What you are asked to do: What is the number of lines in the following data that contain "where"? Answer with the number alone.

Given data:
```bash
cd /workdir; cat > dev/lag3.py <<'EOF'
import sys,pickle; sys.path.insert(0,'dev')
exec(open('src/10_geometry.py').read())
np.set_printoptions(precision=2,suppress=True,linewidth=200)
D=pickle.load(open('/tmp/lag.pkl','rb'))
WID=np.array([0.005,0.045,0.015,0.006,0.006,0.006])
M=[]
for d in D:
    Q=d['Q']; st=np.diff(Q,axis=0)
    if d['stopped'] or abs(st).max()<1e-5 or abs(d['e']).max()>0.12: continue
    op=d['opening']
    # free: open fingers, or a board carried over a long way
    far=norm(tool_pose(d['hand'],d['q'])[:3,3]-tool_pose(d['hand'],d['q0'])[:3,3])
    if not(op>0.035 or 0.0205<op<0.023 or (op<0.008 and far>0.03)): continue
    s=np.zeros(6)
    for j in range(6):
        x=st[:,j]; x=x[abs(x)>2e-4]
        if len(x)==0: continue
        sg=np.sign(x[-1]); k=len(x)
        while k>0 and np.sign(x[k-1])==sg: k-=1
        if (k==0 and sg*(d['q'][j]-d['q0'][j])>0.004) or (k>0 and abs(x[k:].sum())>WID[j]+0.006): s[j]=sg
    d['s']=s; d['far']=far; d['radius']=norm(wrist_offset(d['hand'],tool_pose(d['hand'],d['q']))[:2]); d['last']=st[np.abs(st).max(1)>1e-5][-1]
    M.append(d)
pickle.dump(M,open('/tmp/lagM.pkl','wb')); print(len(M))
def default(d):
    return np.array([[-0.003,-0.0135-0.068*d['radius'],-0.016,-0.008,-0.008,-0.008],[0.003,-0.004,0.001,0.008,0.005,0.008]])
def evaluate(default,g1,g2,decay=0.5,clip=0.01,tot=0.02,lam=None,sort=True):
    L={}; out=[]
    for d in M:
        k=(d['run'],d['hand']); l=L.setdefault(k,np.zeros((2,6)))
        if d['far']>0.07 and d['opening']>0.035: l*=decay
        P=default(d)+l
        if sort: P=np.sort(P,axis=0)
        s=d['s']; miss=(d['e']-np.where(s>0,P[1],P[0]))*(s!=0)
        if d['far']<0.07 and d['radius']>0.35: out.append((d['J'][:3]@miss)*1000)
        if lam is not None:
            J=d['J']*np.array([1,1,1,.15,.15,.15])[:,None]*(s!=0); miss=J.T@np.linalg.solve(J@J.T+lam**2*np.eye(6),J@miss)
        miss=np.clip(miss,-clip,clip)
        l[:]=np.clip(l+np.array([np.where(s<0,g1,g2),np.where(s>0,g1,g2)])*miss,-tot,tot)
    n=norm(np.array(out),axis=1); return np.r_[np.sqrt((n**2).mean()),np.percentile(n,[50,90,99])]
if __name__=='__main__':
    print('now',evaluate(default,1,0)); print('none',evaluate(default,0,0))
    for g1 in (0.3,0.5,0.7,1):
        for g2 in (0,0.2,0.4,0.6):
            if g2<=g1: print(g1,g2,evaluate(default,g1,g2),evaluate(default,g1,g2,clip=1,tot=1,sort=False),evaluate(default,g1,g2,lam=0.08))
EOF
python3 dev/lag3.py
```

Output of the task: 2